Solving a system of polynomials in $N$ variables Suppose I am given some non-negative constants $(C_p)_{p=1, ..., l}$ and I would like to find an integer $N$ and vector $v \in R^N$ such that
$$
\sum_{i=1}^N (v_i)^p = C_p
$$
for $p=1, ..., l$.


*

*Can I find $v$ constructively?

*How small can I take $N$?

 A: It seems that for a generic right-hand side the $N = l$, but I cannot prove that.
I used to numerically solve a similar problem using the following algorithm I call continuous point insertion. The idea is to construct solution gradually, starting from the simpliest system
$$
v_1 = c_1
$$
and adding one more equation at a time.
Assume that we've already solved the system with $k$ equations, so we know $\mathbf{v}^{(k)} \in \mathbb R^k$ satisfying system
$$
\sum_{i=1}^k v_i = C_1\\
\sum_{i=1}^k v_i^2 = C_2\\
\vdots\\
\sum_{i=1}^k v_i^k = C_k\\
$$
Now, let's insert a new variable $v_{k+1}$ along with the $k+1$ equation parametrically
$$\begin{align}
\sum_{i=1}^k v_i + v_{k+1} &= C_1 + (1-\gamma) A_{k+1}\\
\sum_{i=1}^k v_i^2 + v_{k+1}^2  &= C_2 + (1-\gamma) A_{k+1}^2\\
\vdots\\
\sum_{i=1}^k v_i^k + v_{k+1}^k &= C_k + (1-\gamma) A_{k+1}^k\\
\sum_{i=1}^k v_i^{k+1} + v_{k+1}^{k+1} &= \gamma C_{k+1} + (1-\gamma) A_{k+1}^{k+1}+ (1 - \gamma)\sum_{i=1}^k (v_i^{(k)})^{k+1} \end{align}
$$
The $A_{k+1}$ is some arbitrary parameter, an initial guess for $v_{k+1}$.
When $\gamma = 0$ the system reduces to the previous system for which the solution is known
$$
\mathbf{v}^{(k+1)}\big|_{\gamma = 0} = 
\left(v_1^{(k)}, v_2^{(k)}, \dots, v_k^{(k)}, A_{k+1}\right).
$$
When $\gamma = 1$ is it the system we want to solve.

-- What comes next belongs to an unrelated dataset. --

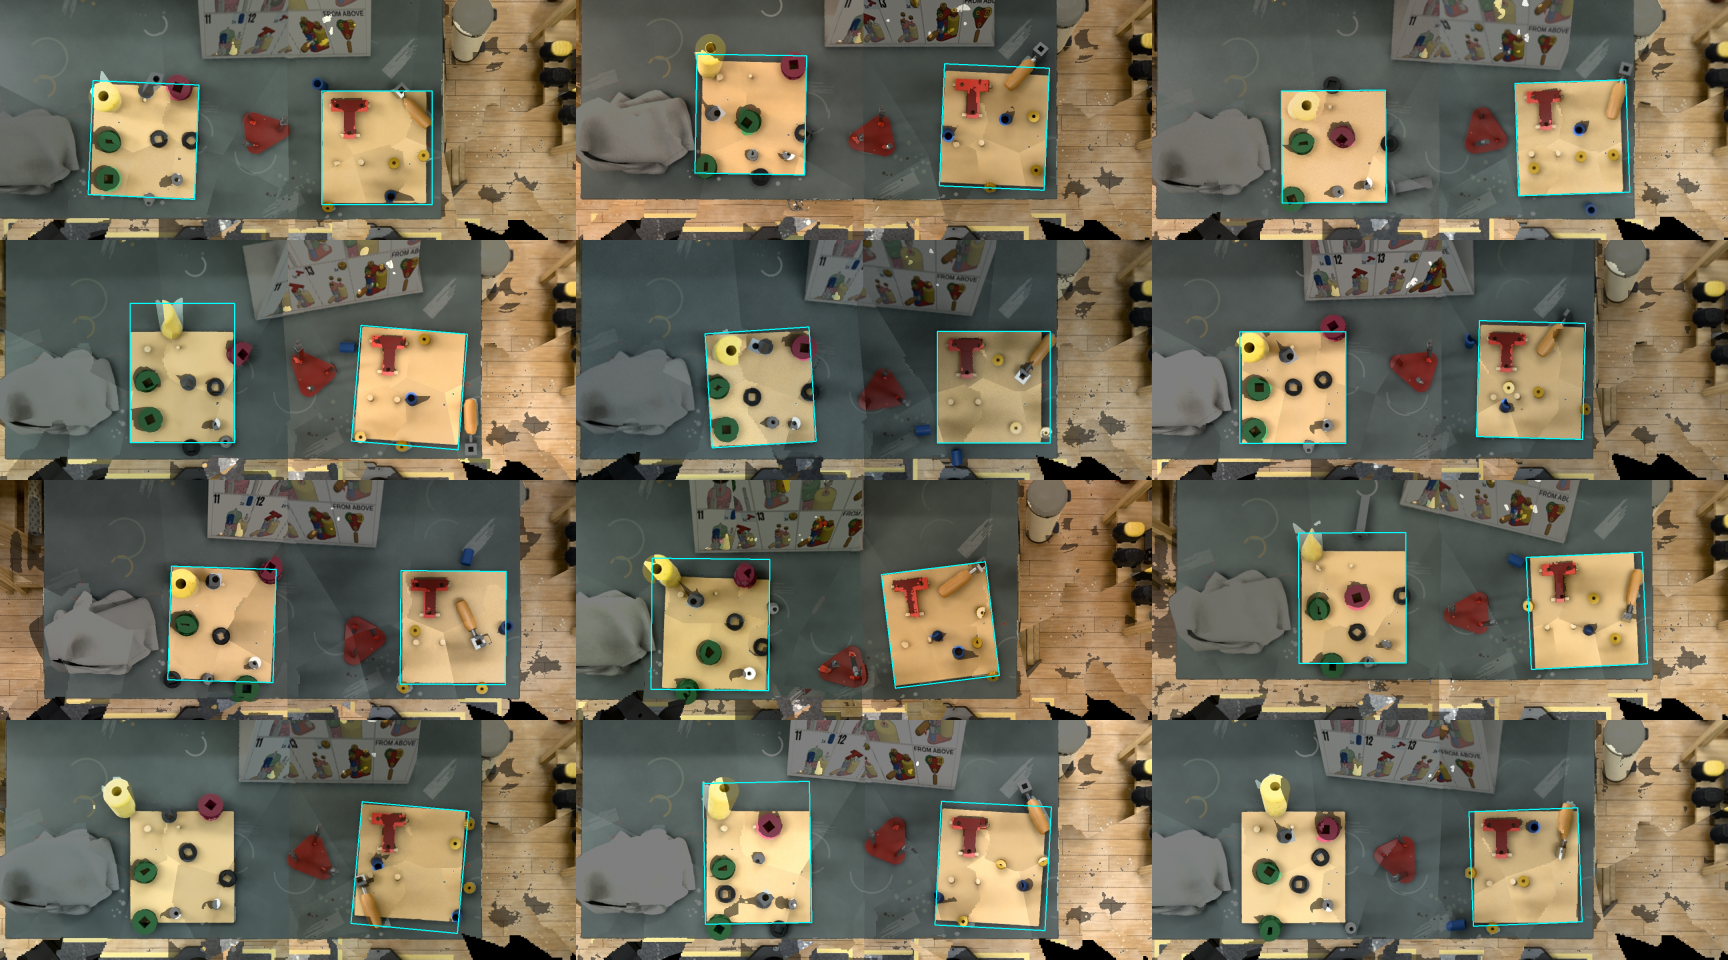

Let $\mathbf{v}(\gamma)$ be the smooth (in $\gamma$) solution to the system above.
Denoting the system as $\mathbf{F}(\mathbf{v}(\gamma)) = \mathbf{g}(\gamma)$ we can obtain a system of ODE for $\mathbf{v}(\gamma)$:
$$
\mathbf v'(\gamma) = \left(\frac{\partial \mathbf F(\mathbf v(\gamma))}{\partial \mathbf v}\right)^{-1} \mathbf g'(\gamma)
$$
with initial condition
$$
\mathbf v(0) = \left(v_1^{(k)}, v_2^{(k)}, \dots, v_k^{(k)}, A_{k+1}\right)
$$
This technique is known as numerical continuation.
Note that this ODE was extremely stiff and ill-conditioned for my problem, so I had to use double-double and quad-double precision to integrate it for sizes about $n = 20$.
The method of integration I used was a combination of explicit Euler method with Newton refinement at each step:

$s = 0, \quad \gamma_s = 0, \quad h = h_\text{initial}$
while $\gamma_{s} < 1$ do

$\gamma_{s+1} = \gamma_s + h$
$\tilde{\mathbf{v}} = \mathbf{v}(\gamma_{s}) + \left(\dfrac{\partial \mathbf F(\mathbf v(\gamma_s))}{\partial \mathbf v}\right)^{-1} \mathbf g'(\gamma_s)$
Solve $\mathbf F(\mathbf v) = \mathbf g(\gamma_{s+1})$ for $\mathbf v$ using $\tilde {\mathbf{v}}$ as an initial guess.
If Newton method failed to solve the equation, decrease $h$ and restart the step from the beginning.
Use the solution as $\mathbf v_{s+1}$. Adjust $h$ according to the number of needed Newton iterations. $s = s + 1$.


When we reach $\gamma = 1$ we solved the system with $k+1$ equation. Repeat the step until the system of $l$ equations is solved.
Note that both the Euler step and Newton refinement use the same Jacobi matrix
$$
\frac{\partial F_p}{\partial v_i} = p v_i^{p-1}
$$
which is not singular unless some $v_i$ are the same (it's a variation of the Wandermonde matrix). So we need to avoid crossing of the $v_i(\gamma)$ trajectories. Careful choice of $A_{k+1}$ may help here.